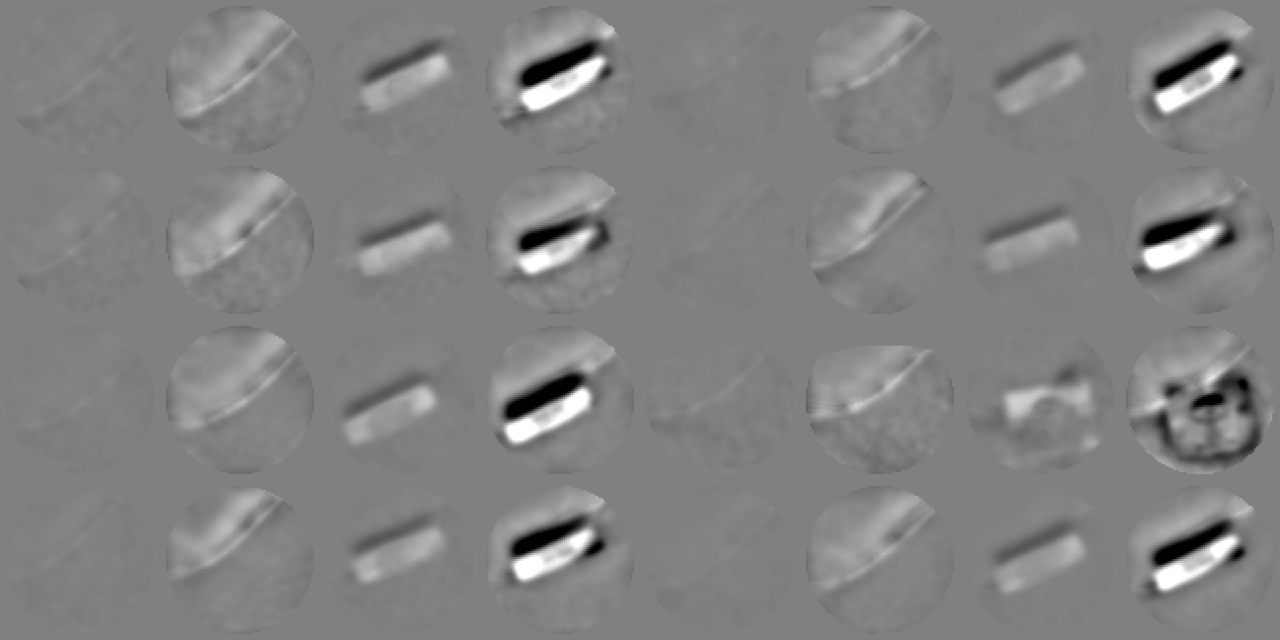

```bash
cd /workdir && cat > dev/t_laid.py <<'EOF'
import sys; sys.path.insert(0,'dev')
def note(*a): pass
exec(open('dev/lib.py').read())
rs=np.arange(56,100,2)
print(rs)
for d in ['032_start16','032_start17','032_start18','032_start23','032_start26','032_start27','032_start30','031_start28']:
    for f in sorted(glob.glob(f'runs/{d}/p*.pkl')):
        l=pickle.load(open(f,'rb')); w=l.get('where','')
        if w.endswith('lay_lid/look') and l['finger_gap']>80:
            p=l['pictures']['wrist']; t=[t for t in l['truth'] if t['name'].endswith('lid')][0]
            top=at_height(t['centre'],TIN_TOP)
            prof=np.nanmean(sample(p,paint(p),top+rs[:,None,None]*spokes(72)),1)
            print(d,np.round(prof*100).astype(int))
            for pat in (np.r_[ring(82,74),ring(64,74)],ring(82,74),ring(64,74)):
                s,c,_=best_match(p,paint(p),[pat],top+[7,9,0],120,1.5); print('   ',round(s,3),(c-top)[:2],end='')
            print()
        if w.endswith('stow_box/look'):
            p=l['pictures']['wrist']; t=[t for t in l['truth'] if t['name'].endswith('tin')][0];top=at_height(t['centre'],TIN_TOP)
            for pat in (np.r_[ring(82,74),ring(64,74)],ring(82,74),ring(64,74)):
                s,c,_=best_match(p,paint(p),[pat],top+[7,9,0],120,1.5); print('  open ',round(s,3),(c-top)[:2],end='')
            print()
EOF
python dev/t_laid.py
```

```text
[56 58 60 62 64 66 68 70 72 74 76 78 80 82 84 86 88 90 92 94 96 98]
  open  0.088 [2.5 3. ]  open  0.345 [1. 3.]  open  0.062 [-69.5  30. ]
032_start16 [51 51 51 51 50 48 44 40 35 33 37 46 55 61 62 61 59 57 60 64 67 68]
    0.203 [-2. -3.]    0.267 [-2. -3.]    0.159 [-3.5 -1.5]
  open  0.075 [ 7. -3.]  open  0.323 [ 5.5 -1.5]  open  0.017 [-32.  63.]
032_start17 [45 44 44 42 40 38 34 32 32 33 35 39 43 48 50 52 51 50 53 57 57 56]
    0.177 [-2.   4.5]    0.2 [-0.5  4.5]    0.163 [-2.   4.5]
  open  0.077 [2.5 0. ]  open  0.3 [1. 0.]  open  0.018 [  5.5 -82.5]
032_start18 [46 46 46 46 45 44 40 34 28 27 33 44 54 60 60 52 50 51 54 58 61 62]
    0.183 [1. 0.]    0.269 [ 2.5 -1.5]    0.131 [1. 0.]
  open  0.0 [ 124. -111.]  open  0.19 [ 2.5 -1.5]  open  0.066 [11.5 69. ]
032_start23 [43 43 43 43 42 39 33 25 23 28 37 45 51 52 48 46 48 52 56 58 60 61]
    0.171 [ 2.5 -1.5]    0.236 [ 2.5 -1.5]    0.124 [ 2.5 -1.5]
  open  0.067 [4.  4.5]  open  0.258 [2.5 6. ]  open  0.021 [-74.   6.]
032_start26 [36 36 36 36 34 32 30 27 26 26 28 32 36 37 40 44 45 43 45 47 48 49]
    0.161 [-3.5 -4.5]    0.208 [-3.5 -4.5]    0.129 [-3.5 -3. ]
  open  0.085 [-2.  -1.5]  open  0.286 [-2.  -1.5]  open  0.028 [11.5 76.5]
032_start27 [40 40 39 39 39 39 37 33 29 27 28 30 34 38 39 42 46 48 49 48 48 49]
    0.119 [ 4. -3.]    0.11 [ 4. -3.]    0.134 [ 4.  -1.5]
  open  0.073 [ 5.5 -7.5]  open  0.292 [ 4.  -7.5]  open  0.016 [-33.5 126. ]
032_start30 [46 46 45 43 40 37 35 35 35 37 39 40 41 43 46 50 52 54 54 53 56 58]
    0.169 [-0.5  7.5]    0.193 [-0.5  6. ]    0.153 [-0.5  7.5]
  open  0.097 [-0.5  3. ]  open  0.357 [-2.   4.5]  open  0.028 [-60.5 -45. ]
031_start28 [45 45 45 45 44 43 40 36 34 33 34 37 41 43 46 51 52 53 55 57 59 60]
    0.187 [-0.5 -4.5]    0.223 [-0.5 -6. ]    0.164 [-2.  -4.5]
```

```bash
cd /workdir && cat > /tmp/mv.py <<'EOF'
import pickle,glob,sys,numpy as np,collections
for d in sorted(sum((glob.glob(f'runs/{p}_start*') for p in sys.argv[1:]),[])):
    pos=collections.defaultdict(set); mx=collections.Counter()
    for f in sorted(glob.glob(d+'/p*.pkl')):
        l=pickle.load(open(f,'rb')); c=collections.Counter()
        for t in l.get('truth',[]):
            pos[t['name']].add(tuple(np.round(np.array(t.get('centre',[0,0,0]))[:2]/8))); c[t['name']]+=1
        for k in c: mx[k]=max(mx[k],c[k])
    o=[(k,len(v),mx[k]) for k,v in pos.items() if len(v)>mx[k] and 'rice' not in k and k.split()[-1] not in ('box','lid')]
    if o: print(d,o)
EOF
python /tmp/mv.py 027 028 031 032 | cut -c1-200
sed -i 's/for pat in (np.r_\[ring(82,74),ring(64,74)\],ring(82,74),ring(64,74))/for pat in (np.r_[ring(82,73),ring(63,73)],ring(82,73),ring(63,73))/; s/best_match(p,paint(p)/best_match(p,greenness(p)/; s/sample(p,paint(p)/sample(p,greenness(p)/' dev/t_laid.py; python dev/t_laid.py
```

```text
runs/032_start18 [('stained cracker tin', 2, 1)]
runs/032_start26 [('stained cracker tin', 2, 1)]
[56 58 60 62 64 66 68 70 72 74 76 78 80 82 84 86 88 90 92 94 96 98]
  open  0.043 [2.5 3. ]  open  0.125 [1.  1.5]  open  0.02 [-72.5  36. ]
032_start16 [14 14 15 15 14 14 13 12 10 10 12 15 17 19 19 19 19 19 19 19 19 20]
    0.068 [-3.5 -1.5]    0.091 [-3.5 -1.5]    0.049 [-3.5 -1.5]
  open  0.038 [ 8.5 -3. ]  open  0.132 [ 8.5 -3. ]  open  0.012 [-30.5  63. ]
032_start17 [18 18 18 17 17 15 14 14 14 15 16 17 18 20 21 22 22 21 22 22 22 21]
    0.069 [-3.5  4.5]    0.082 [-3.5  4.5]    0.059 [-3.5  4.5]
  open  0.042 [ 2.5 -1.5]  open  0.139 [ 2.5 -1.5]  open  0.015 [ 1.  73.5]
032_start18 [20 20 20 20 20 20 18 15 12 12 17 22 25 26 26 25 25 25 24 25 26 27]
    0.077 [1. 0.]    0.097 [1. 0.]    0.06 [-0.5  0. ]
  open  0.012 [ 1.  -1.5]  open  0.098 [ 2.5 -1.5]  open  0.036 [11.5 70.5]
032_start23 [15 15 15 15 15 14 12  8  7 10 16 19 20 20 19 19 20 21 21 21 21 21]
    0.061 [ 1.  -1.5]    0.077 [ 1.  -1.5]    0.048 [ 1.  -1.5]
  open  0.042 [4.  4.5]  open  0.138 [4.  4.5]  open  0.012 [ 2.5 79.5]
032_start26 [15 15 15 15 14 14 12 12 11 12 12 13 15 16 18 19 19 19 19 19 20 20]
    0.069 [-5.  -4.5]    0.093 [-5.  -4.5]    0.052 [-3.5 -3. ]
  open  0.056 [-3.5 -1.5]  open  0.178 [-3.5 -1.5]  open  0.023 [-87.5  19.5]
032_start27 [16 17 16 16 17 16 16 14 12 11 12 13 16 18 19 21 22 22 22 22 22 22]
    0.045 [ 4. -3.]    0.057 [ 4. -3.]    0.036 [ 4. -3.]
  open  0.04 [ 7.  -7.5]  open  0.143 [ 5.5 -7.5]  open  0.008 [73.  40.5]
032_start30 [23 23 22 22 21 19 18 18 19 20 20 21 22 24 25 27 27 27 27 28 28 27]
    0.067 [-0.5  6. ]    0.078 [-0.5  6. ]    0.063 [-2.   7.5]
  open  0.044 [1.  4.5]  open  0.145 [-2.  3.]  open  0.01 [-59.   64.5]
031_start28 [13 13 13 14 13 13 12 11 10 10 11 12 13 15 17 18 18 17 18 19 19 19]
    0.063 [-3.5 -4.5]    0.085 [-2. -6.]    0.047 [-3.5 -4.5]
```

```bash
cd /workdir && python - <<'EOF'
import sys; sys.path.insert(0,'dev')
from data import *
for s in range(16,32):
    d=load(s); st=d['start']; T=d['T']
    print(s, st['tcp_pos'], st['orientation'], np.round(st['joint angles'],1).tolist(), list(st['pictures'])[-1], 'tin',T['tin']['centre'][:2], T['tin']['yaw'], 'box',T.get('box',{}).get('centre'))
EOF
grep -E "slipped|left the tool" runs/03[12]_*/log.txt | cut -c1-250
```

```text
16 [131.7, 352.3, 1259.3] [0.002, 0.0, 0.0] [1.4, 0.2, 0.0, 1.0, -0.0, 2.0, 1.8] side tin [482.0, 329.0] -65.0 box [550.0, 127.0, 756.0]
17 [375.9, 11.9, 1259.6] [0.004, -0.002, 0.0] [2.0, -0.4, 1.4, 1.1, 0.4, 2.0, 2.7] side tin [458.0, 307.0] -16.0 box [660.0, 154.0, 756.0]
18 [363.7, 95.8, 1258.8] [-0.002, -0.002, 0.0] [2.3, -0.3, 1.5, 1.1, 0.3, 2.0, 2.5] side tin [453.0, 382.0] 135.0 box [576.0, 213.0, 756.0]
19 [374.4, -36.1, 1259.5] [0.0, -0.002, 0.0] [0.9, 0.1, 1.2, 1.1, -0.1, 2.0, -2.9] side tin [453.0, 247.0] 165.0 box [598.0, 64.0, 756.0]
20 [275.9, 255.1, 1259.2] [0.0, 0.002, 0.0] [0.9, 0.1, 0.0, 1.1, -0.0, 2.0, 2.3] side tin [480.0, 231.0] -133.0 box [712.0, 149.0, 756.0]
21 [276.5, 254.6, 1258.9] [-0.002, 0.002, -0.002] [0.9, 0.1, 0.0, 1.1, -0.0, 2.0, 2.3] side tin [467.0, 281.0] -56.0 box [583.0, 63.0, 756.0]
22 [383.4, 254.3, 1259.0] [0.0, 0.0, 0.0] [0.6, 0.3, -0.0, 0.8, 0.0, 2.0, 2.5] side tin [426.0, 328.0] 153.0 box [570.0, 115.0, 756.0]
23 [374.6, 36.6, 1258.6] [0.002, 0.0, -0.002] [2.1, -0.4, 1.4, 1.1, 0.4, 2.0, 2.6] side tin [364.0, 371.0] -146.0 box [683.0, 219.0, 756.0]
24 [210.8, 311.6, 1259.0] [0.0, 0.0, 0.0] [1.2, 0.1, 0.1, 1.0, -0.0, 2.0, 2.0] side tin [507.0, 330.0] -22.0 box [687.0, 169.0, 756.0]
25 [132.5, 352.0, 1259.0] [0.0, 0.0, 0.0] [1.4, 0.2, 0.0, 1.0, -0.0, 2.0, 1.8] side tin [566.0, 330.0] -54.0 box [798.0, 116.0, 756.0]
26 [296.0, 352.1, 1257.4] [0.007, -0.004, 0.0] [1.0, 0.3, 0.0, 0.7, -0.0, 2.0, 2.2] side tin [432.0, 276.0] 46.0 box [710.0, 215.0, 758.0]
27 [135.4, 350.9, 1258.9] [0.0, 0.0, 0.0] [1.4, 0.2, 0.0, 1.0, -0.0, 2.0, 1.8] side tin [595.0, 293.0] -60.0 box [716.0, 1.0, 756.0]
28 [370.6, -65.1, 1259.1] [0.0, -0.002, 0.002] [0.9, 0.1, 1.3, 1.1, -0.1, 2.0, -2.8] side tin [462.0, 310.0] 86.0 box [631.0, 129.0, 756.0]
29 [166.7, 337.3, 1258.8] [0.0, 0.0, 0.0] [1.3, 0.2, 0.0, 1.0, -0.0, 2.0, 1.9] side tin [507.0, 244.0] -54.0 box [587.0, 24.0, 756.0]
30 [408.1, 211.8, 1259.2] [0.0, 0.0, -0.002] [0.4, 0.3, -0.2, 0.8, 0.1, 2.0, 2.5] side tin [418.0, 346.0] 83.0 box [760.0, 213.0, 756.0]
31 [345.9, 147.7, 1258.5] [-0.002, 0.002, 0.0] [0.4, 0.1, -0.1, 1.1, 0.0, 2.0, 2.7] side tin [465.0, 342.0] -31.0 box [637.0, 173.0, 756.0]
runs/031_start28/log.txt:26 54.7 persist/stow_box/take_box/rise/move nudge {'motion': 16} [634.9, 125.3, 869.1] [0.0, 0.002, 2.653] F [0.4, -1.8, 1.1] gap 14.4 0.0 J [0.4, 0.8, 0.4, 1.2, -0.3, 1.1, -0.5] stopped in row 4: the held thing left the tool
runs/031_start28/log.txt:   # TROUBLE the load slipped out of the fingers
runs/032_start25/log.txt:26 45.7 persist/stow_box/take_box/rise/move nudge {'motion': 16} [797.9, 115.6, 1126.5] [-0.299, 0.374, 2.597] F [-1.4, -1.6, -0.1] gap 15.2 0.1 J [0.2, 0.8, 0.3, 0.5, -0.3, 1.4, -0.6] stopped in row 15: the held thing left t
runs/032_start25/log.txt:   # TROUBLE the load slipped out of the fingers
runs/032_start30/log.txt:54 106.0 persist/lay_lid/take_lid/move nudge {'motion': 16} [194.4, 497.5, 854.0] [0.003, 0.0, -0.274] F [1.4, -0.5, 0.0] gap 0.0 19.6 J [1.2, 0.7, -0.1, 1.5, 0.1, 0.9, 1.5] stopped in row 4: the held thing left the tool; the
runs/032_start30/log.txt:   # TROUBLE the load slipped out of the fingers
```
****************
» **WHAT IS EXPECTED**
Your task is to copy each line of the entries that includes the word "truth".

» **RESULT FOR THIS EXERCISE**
            p=l['pictures']['wrist']; t=[t for t in l['truth'] if t['name'].endswith('lid')][0]
            p=l['pictures']['wrist']; t=[t for t in l['truth'] if t['name'].endswith('tin')][0];top=at_height(t['centre'],TIN_TOP)
        for t in l.get('truth',[]):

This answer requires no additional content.